Case Incident 2 Big Data for Dummies.

Questions 1-18. Let’s say you work in a metropolitan city for a large department store chain and your manager puts you in charge of a team to find out whether keeping the store open an hour longer each day would increase profits. What data might be available to your decision-making process? What data would be important to your decision? Questions 1-19. What kinds of data might we want in OB applications? Questions 1-20. As Braverman notes, one problem with big data is making sense of the information. How might a better understanding of psychology help you sift through all this data?

Answer 1-18 What data might be available to your decision-making process? Sales data, Transaction time of historical data, External data of Machine, Historical Pricing of the prodcust and sale data weekly and weekend. Sales and transaction data also sales in the final hours before closing versus earlier in the day? Labor costs including sales per employee used to determine additional hiring requirements versus adding hours for existing staff. Average cost per hire if workers are required for the additional store hours. If we are using a point-of-sale system, then it will generate reports for us that will help us make a wise decision. Print out our sales and transactions by hour report. This is a report that will list your total sales and the total number of transactions by hour for our business. The transactions (or number of tickets) are the more important metric. Sales can be deceiving. It may appear like we need to be open earlier, but the reality is, it may be 1 large sale that skews the data. What we want to focus on is the number of tickets (which essentially is telling us the number of customers) Study the data and consider each day individually. It may show that 8 am–9 am are busy times on the weekdays but not on the weekends. Look for patterns. It might show that business really dies off after 6 pm every day except Thursday–Saturday in this case, we would stay open later these days—but only these days.

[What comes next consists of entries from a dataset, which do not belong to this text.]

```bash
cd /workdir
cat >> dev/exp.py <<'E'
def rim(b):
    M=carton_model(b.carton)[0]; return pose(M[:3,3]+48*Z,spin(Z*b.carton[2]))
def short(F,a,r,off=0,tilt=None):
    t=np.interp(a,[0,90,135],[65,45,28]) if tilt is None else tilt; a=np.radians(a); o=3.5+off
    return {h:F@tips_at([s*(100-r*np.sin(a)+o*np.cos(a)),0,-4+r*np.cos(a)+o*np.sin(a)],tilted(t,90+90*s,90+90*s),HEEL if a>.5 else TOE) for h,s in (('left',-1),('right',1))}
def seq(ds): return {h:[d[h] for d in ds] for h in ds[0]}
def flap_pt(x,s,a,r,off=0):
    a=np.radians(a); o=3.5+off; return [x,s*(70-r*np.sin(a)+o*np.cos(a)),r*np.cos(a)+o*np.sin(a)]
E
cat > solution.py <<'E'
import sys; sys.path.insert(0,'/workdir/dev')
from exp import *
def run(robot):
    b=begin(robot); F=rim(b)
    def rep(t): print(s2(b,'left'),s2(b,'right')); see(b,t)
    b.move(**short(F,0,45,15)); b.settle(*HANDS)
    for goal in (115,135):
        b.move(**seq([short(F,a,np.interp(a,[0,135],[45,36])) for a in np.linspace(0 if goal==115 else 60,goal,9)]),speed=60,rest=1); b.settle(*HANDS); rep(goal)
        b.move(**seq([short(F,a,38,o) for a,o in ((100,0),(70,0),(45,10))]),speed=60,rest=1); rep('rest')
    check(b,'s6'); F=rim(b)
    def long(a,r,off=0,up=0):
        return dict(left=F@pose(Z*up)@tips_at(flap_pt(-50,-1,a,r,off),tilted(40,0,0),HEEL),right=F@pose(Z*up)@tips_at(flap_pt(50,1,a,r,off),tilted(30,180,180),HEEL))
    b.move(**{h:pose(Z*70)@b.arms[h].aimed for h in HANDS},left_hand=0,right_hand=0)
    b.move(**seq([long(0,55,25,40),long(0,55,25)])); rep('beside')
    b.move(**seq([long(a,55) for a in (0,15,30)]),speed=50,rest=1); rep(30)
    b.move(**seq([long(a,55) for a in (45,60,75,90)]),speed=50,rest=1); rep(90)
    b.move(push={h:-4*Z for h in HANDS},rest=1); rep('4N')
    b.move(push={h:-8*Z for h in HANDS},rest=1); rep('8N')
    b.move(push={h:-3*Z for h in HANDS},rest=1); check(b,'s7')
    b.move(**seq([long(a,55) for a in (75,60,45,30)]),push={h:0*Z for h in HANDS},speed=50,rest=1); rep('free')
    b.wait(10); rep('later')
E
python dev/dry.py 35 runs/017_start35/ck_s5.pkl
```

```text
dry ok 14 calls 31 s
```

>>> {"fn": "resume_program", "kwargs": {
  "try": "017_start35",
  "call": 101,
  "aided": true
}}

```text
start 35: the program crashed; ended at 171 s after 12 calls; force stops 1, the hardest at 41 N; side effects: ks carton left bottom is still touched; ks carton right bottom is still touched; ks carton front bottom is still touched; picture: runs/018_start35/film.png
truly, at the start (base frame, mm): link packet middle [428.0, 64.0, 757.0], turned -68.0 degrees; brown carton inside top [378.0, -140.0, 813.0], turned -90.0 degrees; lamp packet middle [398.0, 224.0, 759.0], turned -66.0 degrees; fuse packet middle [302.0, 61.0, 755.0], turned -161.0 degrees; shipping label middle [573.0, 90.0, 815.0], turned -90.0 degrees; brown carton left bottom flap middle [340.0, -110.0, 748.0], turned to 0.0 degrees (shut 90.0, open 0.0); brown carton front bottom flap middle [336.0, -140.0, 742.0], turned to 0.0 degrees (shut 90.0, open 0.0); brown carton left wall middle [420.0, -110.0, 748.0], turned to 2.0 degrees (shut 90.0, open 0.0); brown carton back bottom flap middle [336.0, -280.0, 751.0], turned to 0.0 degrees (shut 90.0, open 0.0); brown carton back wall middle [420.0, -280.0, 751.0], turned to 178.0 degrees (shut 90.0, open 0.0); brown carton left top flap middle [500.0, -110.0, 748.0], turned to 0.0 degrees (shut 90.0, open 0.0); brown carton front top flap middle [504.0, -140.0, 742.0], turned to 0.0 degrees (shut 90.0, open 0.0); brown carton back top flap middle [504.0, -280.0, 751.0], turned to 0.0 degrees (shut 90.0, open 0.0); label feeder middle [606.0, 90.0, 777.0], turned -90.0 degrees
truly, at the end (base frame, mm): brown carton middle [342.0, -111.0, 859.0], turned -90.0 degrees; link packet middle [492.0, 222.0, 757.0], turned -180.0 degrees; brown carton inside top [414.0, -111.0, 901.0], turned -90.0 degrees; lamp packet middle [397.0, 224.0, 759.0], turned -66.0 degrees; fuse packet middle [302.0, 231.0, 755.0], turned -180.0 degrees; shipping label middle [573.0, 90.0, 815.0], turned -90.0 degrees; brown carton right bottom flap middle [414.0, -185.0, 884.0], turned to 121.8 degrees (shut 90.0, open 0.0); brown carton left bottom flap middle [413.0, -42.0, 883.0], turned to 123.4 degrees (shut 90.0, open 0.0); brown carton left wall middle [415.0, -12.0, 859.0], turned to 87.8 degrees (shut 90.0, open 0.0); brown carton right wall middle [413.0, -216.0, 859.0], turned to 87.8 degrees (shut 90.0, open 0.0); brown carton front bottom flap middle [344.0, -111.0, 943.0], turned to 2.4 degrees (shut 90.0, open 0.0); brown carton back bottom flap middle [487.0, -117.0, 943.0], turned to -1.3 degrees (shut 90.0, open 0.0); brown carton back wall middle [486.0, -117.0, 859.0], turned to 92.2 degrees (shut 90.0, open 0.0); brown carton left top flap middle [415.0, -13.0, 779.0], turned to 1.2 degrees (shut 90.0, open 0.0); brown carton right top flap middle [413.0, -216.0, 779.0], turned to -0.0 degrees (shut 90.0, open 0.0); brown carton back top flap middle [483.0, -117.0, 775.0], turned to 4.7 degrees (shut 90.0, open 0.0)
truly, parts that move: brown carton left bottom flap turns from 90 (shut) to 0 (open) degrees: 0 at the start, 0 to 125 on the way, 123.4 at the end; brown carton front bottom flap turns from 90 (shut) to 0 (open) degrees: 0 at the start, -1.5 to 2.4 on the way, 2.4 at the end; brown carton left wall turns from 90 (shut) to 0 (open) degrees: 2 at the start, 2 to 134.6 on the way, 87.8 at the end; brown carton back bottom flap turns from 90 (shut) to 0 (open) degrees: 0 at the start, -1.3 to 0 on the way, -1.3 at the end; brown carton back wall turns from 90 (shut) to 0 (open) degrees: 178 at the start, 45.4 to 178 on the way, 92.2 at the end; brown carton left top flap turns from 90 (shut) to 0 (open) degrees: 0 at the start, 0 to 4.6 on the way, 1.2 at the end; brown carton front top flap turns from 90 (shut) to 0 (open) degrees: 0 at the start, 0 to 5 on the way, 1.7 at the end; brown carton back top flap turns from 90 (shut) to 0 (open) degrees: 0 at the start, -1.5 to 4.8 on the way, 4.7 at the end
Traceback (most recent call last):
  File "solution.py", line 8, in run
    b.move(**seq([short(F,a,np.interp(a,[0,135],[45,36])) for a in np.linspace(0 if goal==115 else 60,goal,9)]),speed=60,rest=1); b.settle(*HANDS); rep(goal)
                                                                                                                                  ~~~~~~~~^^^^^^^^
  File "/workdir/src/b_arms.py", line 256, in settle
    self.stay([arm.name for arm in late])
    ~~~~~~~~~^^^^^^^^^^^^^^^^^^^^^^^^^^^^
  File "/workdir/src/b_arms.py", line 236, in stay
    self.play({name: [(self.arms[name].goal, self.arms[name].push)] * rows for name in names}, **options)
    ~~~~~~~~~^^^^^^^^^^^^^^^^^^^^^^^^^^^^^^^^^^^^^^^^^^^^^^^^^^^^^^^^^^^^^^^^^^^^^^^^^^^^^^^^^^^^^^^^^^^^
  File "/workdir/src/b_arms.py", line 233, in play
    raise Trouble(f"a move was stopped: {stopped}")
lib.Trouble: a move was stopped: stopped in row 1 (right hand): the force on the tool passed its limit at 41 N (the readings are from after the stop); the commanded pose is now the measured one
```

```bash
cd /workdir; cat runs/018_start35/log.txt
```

Answer 1-19. Answers about what big data might be appropriate for OB applications could include data related to human resources, customers, and the work environment. Specific examples could include profiles of potential employees who might be recruitment candidates, employee data such as education, skills, interests, performance results, development plans, and personality profiles; customer data such as preferences about who and how they are serviced; and work environment data such as employee survey results or process data about how the workplace functions. Answer 1-20. Big data doesn’t just relate to facts it also relates to feelings and requires interpretation. Understanding how people think will help with interpretation of bigdata. Moreover, big data is often gathered so that it can be used in applications which are intended to influence people, or to help them learn which are understood from the discipline of psychology. Numbers only tell part of the story. To understand data fully, it is necessary to understand the mindset of the customer or employee. A better understanding of psychology could provide insight into the hows and whys of the data set and potentially some vision as to whether similar numbers could be expected in the future or whether they might take a different path.